Drift correction

To make a useful tracking system, the drift error (9.3) cannot be allowed to accumulate. Even if the gyroscope were perfectly calibrated, drift error would nevertheless grow due to other factors such as quantized output values, sampling rate limitations, and unmodeled noise. The first problem is to estimate the drift error, which is usually accomplished with an additional sensor. Practical examples of this will be given in Section 9.2. For the simple merry-go-round example, imagine that an overhead camera takes a picture once in a while to measure the orientation. Let $\hat{\theta}_d[k]$ denote the estimated orientation from this single sensor measurement, arriving at stage $k$.

Because of drift error, there are now two conflicting sources of information: 1) The orientation $\hat{\theta}[k]$ estimated by integrating the gyroscope, and 2) the orientation $\hat{\theta}_d[k]$ instantaneously estimated by the camera (or some other, independent sensor). A classic approach to blending these two sources is a complementary filter, which mathematically interpolates between the two estimates:

$$\hat{\theta}_c[k] = \alpha \hat{\theta}_d[k] + (1-\alpha) \hat{\theta}[k] ,$$ (9.10)

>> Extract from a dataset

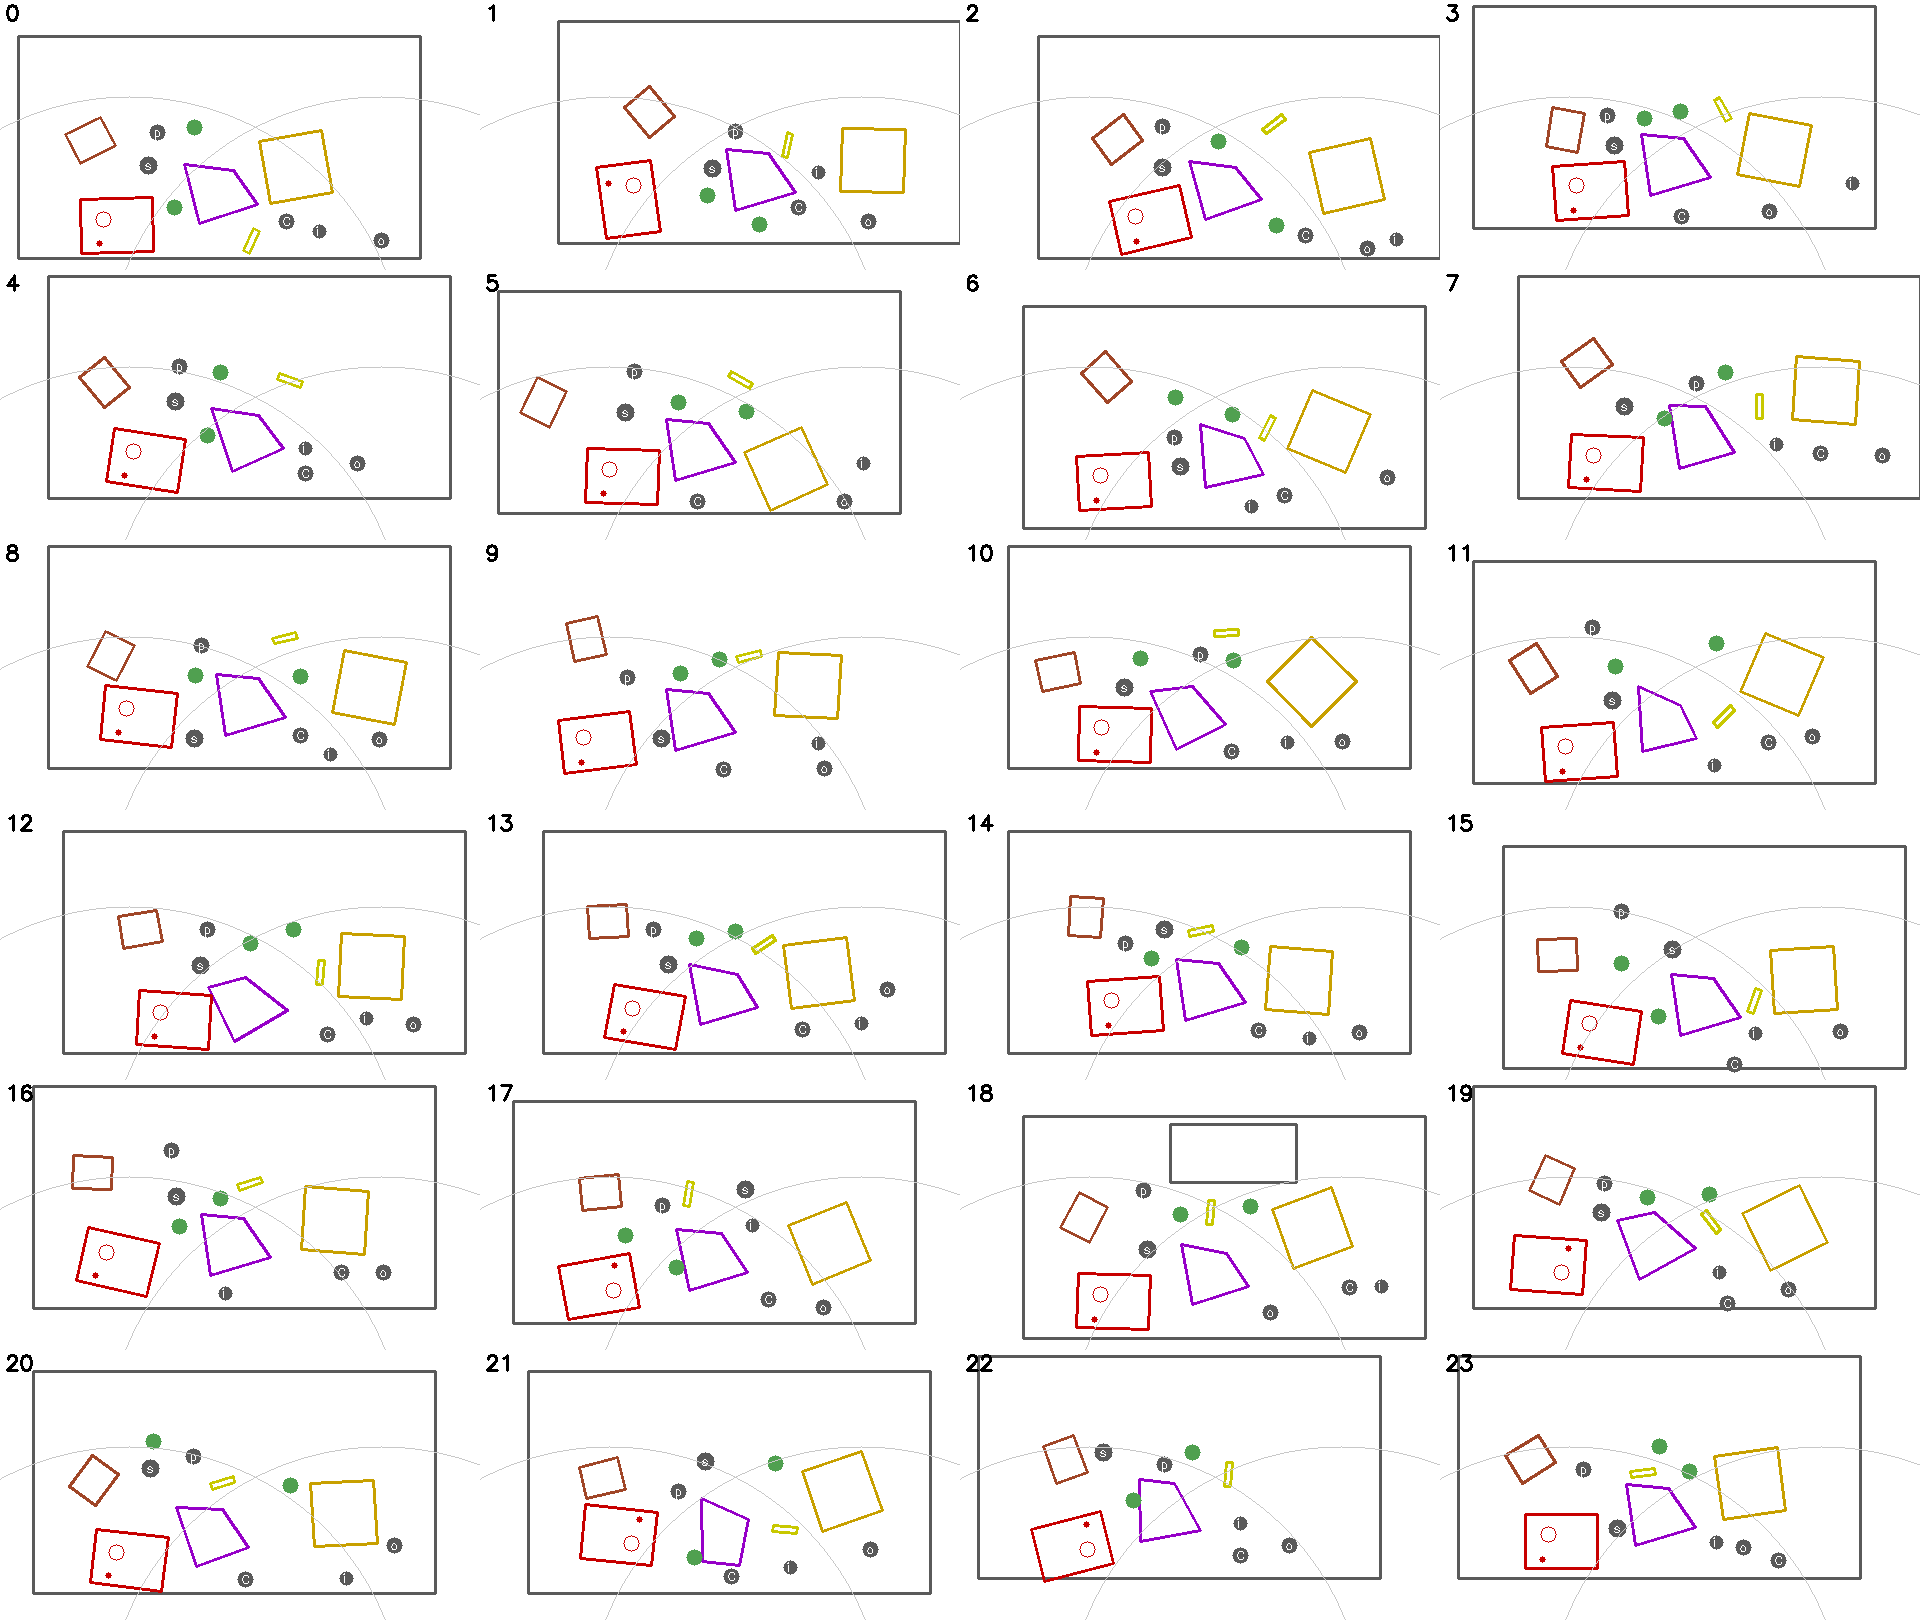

in which $\alpha$ is a gain parameter that must satisfy $0 < \alpha < 1$. Above, $\hat{\theta}_c[k]$ denotes the corrected estimate at stage $k$. Since the gyroscope is usually accurate over short times but gradually drifts, $\alpha$ is chosen to be close to zero (for example, $\alpha = 0.0001$). This causes the instantaneous estimate $\hat{\theta}_d[k]$ to have a gradual impact. At the other extreme, if $\alpha$ were close to $1$, then the estimated orientation could wildly fluctuate due to errors in $\theta_d[k]$ in each stage. An additional consideration is that if the sensor output $\hat{\theta}_d[k]$ arrives at a much lower rate than the gyroscope sampling rate, then the most recently recorded output is used. For example, a camera image might produce an orientation estimate at $60$Hz, whereas the gyroscope produces outputs at $1000$Hz. In this case, $\hat{\theta}_d[k]$ would retain the same value for 16 or 17 stages, until a new camera image becomes available.

It is important to select the gain $\alpha$ to be high enough so that the drift is corrected, but low enough so that the user does not perceive the corrections. The gain could be selected ``optimally'' by employing a Kalman filter [45,142,160]; however, the optimality only holds if we have a linear stochastic system, which is not the case in human body tracking. The relationship between Kalman and complementary filters, for the exact models used in this chapter, appears in [120].

Using simple algebra, the complementary filter formulation in (9.10) can be reworked to yield the following equivalent expression:

$$\hat{\theta}_c[k] = \hat{\theta}[k] - \alpha \hat{d}[k]$$ (9.11)

in which

$$\hat{d}[k] = \hat{\theta}_d[k] - \hat{\theta}[k].$$ (9.12)

Above, $\hat{d}[k]$ is just an estimate of the drift error at stage $k$. Thus, the complementary filter can alternatively be imagined as applying the negated, signed error, by a small, proportional amount $\alpha$, to try to incrementally force it to zero.